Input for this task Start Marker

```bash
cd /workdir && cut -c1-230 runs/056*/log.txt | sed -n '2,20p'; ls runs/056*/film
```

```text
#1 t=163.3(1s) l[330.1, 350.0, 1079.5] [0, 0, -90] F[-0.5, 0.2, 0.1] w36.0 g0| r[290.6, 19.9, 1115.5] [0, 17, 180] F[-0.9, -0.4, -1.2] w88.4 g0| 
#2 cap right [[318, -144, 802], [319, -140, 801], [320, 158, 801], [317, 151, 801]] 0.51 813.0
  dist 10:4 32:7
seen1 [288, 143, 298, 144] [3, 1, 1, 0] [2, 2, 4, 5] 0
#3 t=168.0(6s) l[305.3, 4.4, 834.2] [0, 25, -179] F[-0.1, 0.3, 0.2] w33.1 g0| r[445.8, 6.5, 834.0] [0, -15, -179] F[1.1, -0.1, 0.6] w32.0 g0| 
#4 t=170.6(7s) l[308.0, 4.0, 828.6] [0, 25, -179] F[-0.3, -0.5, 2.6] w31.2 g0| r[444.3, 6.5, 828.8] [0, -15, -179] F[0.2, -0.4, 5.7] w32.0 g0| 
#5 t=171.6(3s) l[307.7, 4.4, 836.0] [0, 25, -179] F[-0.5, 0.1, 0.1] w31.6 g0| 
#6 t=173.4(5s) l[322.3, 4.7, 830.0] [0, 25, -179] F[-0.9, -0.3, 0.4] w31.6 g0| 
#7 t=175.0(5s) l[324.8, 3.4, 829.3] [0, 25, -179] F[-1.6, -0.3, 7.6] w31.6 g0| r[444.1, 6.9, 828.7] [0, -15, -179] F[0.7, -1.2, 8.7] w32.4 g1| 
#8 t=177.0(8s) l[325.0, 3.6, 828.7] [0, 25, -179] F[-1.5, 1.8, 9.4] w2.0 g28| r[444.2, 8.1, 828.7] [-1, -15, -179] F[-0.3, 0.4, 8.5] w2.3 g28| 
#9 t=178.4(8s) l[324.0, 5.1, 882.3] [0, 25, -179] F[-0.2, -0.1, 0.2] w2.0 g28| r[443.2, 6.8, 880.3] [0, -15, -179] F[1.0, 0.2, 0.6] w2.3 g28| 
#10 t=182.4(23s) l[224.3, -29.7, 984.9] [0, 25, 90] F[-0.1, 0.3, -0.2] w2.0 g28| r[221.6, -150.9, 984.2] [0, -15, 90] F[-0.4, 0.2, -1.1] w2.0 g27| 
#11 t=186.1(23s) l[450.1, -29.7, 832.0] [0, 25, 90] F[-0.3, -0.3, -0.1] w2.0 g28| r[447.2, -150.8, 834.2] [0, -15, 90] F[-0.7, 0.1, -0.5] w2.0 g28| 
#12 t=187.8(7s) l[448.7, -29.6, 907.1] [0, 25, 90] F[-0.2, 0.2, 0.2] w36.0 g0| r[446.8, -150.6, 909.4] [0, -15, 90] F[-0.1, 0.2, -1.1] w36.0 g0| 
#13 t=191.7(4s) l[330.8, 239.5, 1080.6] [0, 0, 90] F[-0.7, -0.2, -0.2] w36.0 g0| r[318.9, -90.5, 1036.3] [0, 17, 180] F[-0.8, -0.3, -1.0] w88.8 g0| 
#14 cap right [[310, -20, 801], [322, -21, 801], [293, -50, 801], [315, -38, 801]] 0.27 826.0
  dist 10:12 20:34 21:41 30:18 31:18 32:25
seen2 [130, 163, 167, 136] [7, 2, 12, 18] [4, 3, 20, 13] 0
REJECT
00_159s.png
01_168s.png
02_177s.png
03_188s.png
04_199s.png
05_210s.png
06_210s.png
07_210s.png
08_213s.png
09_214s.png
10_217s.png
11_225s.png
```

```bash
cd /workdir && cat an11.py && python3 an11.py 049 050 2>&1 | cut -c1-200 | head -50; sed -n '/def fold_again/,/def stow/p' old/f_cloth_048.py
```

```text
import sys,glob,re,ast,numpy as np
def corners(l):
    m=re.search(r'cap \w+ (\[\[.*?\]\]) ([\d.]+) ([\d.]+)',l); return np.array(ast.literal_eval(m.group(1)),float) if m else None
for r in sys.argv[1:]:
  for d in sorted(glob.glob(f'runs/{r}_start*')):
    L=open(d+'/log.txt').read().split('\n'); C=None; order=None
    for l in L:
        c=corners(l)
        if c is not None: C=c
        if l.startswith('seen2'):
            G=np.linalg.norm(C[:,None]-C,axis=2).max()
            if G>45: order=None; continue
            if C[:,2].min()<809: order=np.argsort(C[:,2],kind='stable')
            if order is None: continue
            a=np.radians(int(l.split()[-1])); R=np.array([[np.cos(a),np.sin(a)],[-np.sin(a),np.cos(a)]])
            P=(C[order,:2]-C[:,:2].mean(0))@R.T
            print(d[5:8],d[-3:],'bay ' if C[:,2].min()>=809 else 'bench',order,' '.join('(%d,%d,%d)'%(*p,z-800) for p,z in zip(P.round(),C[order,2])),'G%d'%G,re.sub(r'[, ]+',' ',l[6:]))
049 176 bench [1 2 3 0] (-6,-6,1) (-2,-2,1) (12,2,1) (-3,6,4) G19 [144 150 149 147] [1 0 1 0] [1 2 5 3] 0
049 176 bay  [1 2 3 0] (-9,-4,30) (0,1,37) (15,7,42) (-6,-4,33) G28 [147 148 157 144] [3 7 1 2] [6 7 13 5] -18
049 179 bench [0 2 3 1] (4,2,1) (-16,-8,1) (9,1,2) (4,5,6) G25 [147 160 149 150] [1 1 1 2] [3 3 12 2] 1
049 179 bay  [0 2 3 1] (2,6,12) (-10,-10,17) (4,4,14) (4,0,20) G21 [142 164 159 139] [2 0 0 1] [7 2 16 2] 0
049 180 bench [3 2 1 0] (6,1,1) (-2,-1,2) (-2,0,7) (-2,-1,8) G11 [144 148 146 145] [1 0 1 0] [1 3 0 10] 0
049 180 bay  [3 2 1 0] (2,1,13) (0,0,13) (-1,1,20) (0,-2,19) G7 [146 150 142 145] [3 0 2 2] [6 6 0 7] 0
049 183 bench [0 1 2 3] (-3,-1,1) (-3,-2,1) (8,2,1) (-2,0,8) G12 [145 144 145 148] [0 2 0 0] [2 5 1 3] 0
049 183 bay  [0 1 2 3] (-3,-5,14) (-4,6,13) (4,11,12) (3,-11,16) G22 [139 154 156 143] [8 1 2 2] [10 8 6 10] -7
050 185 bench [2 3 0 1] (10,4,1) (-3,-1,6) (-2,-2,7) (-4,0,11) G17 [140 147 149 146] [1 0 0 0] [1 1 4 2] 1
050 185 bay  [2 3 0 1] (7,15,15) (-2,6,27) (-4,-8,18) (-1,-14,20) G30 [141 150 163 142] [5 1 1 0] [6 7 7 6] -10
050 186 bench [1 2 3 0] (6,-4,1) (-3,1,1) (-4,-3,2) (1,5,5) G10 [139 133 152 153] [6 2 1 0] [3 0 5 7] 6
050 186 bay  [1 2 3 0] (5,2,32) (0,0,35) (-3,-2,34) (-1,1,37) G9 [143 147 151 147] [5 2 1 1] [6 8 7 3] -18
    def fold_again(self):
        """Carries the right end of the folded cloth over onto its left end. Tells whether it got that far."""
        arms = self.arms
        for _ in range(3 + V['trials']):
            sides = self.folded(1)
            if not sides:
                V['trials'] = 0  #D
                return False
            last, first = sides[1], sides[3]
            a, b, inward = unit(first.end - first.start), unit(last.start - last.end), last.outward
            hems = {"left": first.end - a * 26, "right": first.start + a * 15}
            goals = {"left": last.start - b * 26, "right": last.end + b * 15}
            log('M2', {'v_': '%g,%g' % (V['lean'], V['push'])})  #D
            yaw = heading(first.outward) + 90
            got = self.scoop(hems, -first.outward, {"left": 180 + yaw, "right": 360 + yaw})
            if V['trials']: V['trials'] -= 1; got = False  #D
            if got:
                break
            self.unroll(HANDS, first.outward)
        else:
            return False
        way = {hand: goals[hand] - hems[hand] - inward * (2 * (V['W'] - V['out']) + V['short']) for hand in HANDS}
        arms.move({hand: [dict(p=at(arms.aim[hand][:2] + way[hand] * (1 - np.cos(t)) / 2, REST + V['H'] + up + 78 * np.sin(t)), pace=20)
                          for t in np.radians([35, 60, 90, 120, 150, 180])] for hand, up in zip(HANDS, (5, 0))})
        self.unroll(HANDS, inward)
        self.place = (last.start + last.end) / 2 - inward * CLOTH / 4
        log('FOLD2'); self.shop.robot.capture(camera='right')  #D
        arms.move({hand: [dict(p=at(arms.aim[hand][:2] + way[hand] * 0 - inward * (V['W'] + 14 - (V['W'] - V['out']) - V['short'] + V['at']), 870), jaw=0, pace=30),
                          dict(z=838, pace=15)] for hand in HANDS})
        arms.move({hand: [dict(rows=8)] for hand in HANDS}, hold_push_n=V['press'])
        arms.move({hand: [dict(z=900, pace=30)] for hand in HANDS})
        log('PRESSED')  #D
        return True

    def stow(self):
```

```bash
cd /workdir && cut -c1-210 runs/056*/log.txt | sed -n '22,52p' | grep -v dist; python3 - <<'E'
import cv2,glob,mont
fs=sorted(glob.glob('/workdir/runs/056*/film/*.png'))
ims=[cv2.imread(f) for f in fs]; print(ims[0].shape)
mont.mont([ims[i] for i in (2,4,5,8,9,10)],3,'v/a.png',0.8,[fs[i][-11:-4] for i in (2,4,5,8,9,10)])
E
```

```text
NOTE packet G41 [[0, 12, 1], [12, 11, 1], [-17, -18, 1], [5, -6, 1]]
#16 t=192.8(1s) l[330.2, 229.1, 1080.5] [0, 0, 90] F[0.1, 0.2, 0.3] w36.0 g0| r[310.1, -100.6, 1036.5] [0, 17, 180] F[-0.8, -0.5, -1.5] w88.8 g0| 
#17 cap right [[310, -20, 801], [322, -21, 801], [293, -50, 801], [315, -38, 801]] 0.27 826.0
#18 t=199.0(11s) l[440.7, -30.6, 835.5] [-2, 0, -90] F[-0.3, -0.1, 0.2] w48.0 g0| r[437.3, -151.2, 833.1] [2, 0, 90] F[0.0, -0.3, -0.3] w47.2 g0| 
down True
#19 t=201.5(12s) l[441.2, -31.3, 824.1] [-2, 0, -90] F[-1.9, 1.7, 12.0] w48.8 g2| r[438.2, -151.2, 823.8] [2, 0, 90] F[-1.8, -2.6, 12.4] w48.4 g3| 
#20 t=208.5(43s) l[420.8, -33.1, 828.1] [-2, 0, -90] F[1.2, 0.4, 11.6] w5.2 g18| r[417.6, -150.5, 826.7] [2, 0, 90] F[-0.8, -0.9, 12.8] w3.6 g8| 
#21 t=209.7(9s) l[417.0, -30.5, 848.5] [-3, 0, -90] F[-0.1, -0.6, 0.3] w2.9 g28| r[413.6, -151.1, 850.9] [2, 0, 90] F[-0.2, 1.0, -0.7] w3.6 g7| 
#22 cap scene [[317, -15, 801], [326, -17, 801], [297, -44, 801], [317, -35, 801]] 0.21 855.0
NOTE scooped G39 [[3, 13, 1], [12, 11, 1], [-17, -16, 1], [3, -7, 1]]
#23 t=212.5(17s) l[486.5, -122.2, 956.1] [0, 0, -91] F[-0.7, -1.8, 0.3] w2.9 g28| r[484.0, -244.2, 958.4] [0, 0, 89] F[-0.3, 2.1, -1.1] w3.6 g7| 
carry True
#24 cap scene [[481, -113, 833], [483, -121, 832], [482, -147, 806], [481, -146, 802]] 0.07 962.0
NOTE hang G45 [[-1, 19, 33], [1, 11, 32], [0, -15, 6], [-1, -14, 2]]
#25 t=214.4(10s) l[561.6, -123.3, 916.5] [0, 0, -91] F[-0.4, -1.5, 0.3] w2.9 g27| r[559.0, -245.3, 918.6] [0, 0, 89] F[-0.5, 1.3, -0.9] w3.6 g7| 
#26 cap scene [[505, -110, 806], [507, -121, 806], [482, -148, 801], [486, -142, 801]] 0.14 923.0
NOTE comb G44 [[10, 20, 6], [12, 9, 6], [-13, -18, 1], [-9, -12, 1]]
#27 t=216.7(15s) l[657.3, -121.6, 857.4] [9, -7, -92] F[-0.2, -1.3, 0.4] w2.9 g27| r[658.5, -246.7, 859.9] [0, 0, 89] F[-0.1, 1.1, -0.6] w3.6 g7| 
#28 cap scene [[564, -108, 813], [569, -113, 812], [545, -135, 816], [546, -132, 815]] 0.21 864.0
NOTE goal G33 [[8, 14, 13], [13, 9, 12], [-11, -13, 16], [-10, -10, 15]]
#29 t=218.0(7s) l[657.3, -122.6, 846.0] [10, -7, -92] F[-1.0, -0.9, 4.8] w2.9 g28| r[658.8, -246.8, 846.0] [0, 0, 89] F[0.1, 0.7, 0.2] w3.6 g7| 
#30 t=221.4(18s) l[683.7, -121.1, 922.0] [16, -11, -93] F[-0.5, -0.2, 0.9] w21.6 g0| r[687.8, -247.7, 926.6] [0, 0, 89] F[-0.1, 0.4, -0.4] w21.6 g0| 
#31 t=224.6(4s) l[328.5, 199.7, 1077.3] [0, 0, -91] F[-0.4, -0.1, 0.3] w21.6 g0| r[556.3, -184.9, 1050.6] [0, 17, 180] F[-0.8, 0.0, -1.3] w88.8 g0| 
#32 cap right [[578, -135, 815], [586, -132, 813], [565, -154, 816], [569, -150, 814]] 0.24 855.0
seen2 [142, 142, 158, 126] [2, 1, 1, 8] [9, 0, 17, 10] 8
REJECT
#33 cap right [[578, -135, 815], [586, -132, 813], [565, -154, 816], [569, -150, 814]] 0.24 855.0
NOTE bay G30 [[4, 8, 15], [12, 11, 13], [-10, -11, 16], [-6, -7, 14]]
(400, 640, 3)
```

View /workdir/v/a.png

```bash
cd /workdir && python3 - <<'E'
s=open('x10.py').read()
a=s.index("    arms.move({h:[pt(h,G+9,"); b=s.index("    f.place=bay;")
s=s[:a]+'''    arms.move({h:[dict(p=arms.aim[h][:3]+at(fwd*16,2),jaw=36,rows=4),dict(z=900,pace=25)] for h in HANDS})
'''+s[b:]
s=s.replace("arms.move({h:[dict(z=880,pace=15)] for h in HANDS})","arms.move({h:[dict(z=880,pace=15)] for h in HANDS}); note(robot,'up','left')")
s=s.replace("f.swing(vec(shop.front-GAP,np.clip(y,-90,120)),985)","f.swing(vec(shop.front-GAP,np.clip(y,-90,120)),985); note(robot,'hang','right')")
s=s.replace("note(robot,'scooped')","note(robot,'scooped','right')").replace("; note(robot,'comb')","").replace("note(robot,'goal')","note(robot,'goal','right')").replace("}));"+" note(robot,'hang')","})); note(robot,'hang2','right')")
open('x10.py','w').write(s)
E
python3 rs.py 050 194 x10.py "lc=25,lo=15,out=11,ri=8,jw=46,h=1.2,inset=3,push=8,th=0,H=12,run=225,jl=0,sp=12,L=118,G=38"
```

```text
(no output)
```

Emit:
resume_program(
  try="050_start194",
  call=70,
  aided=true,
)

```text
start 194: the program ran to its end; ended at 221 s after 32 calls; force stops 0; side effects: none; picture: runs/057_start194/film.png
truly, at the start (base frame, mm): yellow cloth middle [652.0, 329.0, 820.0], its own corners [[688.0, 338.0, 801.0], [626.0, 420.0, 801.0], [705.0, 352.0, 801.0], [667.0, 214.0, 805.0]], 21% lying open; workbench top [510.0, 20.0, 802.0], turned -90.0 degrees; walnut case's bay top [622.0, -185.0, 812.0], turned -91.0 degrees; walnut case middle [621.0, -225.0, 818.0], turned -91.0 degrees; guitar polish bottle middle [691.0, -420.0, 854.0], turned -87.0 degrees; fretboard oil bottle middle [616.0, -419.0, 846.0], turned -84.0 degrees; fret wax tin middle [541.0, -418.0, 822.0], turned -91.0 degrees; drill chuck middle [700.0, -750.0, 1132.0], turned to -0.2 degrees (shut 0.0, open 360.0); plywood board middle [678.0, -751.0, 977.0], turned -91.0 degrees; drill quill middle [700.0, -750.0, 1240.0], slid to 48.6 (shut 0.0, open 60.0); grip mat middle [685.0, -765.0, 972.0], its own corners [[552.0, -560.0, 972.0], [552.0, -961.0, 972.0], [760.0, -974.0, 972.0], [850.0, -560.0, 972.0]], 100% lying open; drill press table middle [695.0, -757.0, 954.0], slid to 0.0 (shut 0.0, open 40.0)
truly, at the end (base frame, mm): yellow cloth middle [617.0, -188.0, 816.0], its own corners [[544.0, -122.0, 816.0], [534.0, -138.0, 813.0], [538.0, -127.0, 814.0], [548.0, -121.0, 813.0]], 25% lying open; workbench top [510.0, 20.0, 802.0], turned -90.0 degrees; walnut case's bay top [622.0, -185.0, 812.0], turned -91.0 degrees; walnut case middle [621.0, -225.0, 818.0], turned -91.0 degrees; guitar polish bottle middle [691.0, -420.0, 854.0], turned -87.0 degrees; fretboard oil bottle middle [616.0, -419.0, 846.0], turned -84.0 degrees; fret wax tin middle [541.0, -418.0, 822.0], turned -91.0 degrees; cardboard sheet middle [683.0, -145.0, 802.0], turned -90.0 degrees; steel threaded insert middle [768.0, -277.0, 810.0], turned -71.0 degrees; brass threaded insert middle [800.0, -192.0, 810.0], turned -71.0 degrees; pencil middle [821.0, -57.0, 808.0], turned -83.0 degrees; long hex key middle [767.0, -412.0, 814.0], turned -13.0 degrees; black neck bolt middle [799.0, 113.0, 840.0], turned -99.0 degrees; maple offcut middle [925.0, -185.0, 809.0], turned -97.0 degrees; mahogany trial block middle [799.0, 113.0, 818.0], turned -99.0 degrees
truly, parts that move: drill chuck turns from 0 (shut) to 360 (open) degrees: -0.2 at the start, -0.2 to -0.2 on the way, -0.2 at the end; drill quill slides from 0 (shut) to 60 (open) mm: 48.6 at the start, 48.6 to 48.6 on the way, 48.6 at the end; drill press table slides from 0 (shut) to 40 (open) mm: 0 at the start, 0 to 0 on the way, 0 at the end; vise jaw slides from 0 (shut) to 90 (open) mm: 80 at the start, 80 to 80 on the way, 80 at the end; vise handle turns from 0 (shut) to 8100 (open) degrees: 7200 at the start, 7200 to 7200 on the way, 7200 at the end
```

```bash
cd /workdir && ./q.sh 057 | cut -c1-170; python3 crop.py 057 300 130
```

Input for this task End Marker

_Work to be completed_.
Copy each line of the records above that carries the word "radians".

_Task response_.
            a=np.radians(int(l.split()[-1])); R=np.array([[np.cos(a),np.sin(a)],[-np.sin(a),np.cos(a)]])
                          for t in np.radians([35, 60, 90, 120, 150, 180])] for hand, up in zip(HANDS, (5, 0))})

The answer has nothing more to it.